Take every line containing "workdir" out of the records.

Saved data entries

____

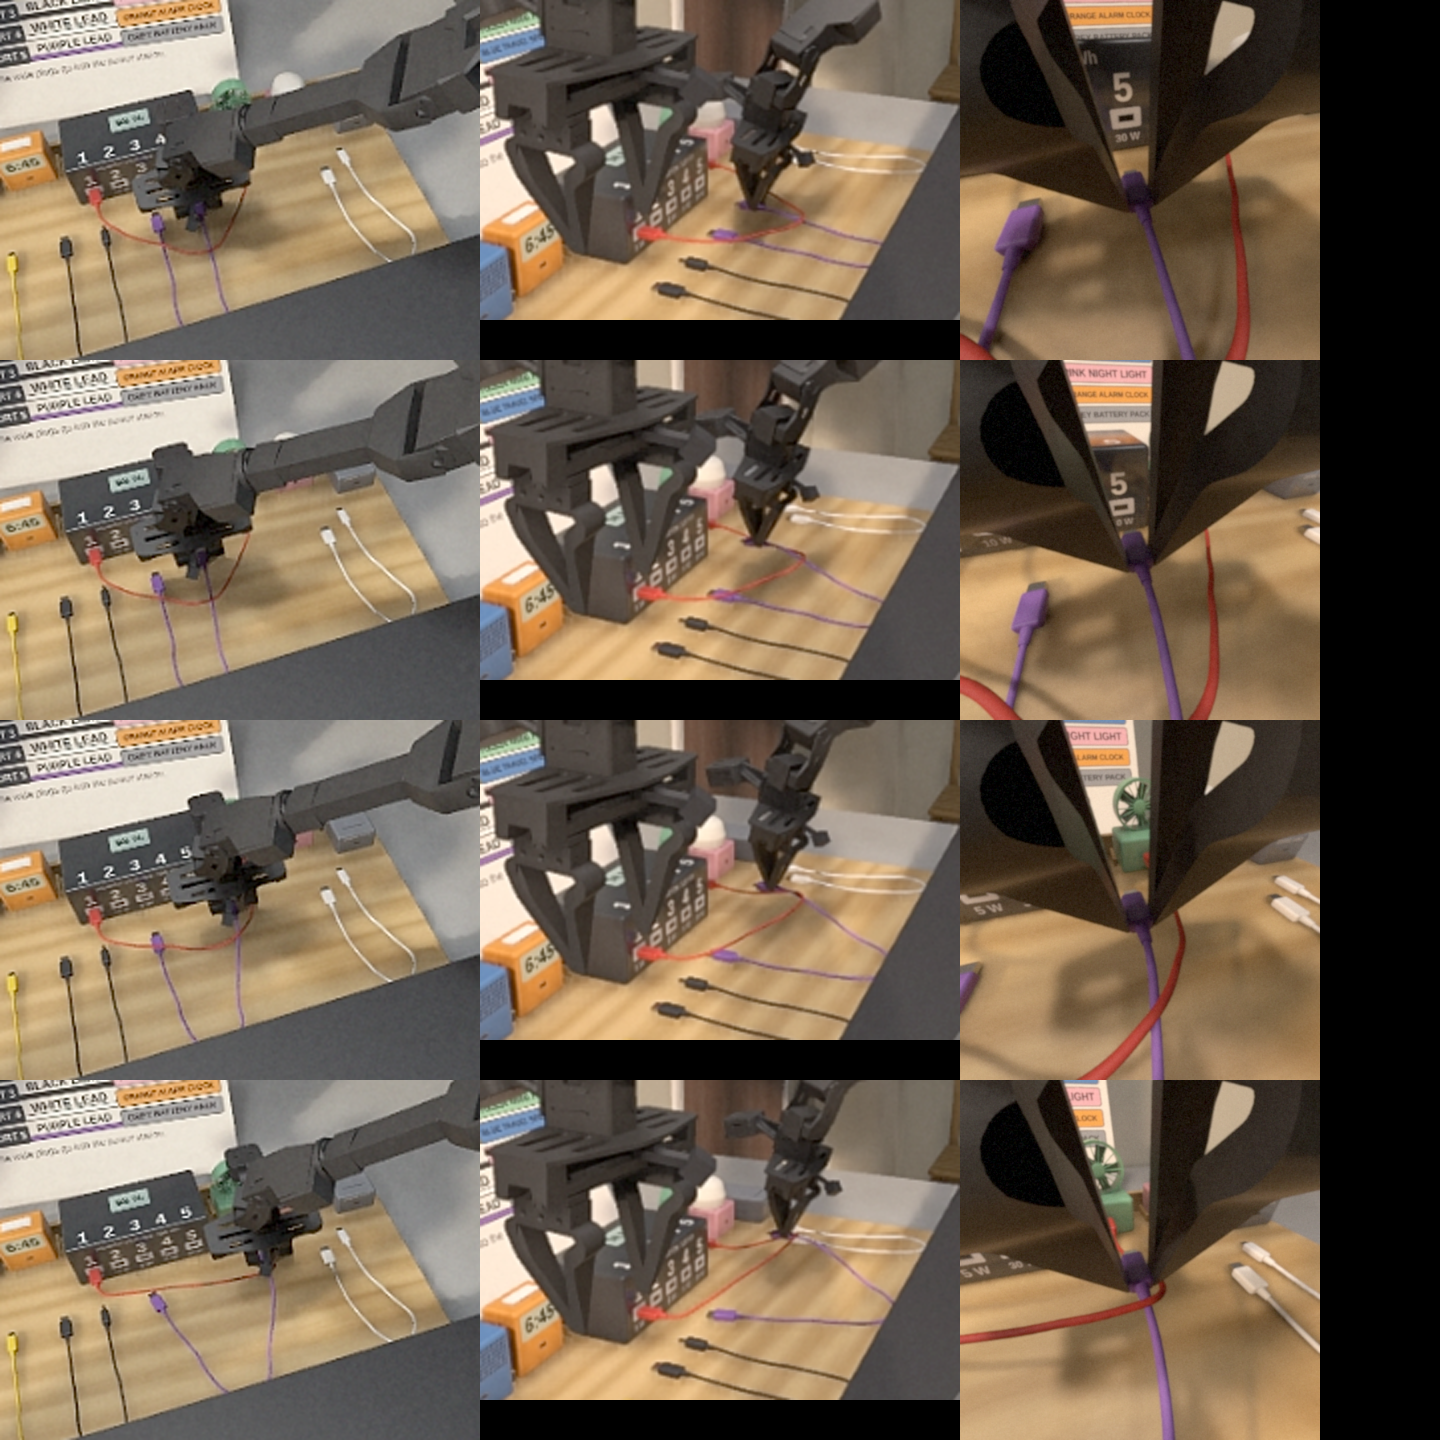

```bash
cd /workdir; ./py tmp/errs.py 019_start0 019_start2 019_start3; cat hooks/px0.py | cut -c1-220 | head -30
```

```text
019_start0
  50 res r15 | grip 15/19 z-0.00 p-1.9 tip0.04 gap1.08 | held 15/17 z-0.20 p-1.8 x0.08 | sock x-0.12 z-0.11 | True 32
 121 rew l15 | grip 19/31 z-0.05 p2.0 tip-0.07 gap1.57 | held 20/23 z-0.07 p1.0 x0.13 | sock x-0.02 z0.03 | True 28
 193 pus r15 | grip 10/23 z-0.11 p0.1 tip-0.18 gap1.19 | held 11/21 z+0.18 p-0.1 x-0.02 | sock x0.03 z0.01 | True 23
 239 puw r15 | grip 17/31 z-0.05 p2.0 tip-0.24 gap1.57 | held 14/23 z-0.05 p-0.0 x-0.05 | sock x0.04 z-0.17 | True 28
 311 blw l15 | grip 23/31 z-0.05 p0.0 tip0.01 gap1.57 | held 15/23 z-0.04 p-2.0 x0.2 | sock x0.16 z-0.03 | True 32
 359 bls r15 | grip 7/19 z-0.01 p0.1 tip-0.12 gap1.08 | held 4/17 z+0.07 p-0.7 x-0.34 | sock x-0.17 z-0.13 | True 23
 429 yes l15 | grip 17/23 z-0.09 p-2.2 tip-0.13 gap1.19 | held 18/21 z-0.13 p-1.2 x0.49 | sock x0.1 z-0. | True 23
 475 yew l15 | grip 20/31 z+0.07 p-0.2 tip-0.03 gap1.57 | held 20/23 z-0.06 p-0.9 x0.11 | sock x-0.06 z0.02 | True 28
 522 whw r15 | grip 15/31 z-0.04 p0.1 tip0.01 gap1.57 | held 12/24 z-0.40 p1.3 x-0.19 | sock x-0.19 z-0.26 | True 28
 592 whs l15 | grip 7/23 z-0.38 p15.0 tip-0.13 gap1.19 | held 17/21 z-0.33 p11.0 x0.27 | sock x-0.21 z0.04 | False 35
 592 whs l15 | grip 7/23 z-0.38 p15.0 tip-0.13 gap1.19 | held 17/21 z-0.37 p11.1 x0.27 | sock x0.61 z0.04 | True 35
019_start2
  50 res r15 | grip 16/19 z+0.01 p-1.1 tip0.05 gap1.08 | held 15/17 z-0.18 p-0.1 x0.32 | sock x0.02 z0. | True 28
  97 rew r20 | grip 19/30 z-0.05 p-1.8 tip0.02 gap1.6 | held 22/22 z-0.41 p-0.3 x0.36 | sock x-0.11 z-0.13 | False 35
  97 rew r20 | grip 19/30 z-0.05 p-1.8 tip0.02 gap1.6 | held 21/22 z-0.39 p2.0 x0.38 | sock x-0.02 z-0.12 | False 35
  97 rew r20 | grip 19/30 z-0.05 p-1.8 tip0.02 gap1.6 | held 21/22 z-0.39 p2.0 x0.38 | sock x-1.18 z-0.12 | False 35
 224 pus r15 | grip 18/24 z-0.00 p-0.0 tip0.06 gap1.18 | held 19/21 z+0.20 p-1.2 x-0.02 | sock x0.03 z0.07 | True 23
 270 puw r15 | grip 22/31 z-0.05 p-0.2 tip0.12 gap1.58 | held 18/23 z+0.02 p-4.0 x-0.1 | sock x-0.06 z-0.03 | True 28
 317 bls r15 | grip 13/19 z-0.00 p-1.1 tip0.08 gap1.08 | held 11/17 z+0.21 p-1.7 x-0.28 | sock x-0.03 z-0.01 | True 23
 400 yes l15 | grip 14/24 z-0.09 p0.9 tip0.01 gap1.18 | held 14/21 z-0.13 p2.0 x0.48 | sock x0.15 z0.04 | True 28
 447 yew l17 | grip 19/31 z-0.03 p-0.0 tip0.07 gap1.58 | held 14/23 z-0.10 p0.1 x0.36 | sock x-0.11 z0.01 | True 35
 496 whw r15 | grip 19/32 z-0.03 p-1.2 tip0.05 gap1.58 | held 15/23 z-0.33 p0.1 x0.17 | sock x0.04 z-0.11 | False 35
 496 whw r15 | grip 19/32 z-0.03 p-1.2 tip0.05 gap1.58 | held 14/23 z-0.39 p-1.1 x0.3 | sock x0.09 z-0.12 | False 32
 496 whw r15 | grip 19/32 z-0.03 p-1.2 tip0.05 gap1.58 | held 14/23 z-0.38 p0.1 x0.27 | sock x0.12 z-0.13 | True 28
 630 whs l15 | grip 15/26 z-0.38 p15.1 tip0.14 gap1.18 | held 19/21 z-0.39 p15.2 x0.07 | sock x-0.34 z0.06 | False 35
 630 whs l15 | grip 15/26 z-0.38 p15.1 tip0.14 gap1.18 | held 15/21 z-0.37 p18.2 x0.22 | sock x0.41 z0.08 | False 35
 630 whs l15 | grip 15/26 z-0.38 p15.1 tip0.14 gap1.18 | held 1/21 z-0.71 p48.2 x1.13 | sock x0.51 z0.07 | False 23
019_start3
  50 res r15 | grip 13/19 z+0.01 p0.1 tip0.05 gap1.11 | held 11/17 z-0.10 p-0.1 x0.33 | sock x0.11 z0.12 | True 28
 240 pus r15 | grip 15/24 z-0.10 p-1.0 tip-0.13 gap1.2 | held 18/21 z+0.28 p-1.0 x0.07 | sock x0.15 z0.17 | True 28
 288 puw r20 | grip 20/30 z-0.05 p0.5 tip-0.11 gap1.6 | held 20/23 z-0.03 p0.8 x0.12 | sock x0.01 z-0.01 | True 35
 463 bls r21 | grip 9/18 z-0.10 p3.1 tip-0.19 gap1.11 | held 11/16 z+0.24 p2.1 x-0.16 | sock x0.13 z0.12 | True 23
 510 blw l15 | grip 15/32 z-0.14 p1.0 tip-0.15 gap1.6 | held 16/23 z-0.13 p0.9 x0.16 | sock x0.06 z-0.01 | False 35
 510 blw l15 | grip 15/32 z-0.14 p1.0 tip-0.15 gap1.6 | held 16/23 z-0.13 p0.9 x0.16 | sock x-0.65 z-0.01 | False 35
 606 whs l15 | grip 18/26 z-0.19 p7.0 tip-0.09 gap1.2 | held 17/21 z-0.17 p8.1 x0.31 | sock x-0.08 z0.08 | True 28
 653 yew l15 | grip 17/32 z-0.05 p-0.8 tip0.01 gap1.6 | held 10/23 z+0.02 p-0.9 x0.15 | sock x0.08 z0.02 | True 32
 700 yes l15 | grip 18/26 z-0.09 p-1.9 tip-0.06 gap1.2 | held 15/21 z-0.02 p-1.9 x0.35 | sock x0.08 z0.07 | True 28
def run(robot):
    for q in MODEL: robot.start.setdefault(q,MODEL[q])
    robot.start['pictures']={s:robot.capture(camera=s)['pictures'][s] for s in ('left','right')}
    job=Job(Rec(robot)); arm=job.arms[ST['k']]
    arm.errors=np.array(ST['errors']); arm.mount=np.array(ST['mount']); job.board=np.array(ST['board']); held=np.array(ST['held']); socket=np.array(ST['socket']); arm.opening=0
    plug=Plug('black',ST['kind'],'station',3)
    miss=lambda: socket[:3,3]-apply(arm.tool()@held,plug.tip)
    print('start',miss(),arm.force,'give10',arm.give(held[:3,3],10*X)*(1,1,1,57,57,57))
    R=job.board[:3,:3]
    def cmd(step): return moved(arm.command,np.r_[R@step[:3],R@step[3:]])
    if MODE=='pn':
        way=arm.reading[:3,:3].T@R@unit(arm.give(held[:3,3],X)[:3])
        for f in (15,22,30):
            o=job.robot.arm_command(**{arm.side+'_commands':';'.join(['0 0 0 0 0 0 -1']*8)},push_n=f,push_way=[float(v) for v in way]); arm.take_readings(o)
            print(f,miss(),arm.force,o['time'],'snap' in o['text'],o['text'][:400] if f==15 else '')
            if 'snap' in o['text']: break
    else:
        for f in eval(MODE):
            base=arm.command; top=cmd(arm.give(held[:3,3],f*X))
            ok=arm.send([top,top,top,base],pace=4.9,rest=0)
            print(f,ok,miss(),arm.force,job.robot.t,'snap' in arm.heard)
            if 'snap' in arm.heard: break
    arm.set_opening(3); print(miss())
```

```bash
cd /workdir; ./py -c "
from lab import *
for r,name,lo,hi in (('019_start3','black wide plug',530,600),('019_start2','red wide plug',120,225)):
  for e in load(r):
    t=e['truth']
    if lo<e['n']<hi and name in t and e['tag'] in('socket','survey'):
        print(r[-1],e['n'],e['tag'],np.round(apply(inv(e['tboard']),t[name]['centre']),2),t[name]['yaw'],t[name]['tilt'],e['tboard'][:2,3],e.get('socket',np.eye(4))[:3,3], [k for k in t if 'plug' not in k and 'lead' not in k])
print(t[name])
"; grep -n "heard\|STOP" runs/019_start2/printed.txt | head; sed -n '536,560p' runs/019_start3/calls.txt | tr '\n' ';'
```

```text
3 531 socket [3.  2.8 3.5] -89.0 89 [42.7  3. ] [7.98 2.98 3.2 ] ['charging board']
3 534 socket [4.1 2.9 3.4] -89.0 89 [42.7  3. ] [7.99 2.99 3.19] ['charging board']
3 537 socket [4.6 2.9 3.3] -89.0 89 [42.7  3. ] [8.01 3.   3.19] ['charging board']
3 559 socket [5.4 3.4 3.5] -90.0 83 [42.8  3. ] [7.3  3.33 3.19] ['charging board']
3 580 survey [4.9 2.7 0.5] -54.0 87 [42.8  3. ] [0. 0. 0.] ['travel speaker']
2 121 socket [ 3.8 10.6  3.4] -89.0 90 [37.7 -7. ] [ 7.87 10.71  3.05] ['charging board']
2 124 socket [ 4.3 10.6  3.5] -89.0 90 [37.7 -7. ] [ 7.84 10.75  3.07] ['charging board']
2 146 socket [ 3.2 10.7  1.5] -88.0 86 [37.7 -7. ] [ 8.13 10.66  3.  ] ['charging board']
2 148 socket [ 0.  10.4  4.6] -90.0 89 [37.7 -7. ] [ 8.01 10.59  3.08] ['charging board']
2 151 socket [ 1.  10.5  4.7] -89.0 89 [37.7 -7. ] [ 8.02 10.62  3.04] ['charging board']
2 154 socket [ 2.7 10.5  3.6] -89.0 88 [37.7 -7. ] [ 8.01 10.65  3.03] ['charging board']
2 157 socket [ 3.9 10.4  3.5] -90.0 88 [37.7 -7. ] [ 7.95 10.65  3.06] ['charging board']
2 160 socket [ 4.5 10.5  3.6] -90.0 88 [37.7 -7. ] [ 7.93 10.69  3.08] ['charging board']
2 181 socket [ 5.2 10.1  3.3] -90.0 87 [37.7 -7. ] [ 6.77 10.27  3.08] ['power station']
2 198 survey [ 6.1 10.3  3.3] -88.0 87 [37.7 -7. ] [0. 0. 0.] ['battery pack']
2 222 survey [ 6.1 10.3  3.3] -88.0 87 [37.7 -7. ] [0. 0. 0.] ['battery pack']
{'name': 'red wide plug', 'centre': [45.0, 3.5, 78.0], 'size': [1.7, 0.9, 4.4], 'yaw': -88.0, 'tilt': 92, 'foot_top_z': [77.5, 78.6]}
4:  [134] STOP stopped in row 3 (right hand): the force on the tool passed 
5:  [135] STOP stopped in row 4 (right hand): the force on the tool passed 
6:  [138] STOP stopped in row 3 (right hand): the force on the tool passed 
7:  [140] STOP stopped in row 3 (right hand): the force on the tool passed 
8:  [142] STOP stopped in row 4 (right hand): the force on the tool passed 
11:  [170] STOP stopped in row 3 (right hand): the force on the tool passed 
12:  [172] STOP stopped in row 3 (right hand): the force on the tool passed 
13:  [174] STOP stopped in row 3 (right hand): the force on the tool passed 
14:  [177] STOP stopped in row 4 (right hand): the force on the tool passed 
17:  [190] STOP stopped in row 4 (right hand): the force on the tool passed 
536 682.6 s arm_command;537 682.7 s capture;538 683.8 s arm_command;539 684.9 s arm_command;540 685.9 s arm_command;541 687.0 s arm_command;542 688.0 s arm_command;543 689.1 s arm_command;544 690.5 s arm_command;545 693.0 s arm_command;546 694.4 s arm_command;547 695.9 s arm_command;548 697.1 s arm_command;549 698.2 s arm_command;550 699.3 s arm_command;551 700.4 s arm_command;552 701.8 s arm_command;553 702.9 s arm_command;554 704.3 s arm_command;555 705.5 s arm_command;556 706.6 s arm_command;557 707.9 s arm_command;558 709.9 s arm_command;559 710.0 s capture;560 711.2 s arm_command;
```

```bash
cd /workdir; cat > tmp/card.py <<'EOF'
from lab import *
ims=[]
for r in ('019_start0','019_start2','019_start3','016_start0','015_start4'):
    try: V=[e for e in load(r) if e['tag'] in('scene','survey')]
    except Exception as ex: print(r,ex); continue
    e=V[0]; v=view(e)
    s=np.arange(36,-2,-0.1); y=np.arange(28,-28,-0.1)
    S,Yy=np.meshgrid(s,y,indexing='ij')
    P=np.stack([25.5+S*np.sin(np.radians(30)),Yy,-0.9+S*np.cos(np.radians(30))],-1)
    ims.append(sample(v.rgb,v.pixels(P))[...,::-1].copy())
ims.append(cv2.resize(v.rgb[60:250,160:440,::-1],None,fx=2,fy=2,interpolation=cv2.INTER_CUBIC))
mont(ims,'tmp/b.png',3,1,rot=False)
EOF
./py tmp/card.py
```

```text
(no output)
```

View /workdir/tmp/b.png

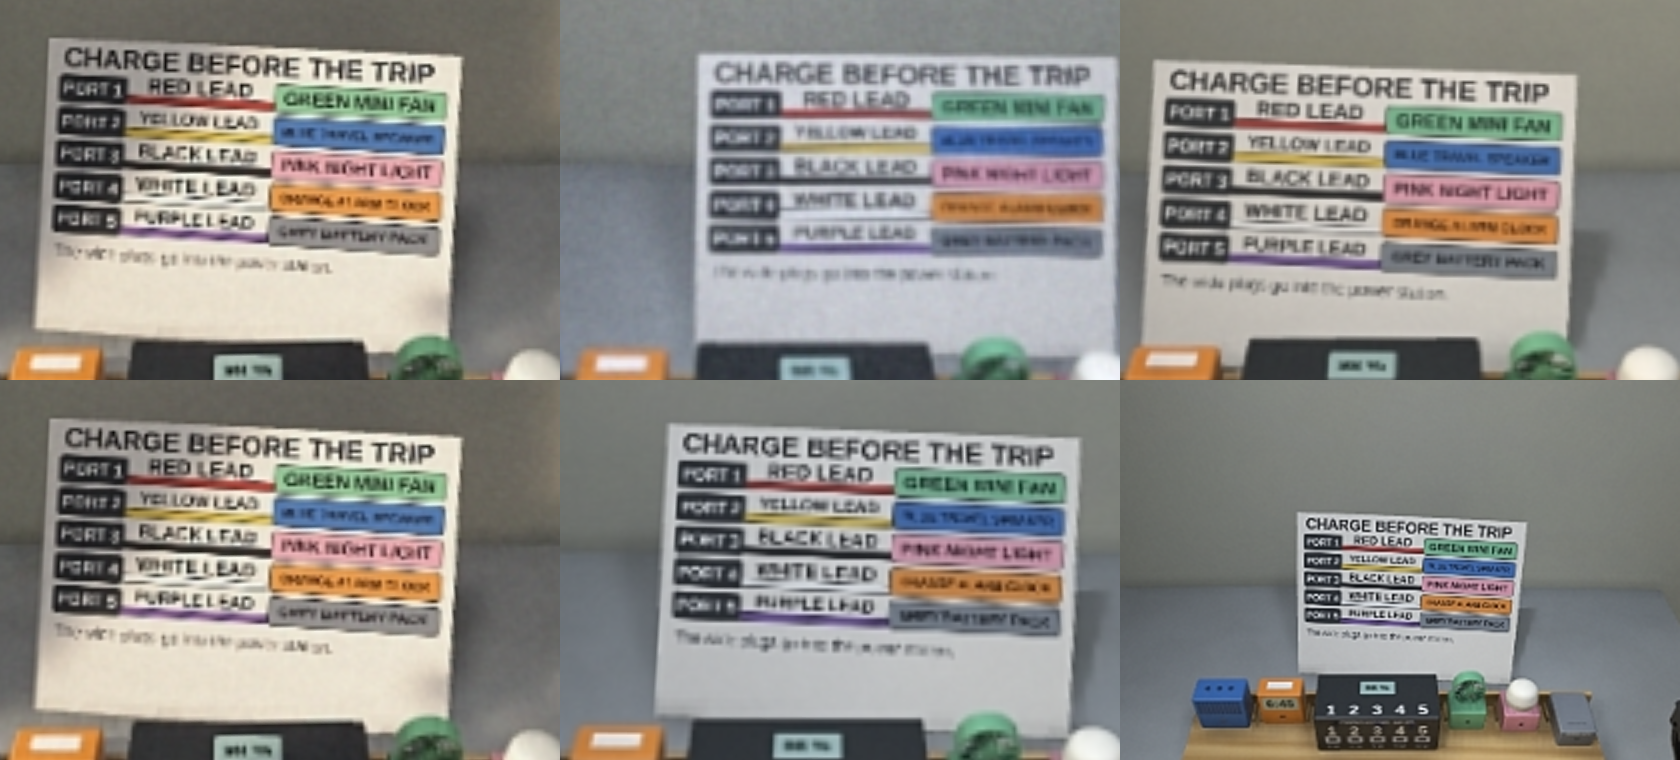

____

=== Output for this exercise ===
cd /workdir; ./py tmp/errs.py 019_start0 019_start2 019_start3; cat hooks/px0.py | cut -c1-220 | head -30
cd /workdir; ./py -c "
cd /workdir; cat > tmp/card.py <<'EOF'
View /workdir/tmp/b.png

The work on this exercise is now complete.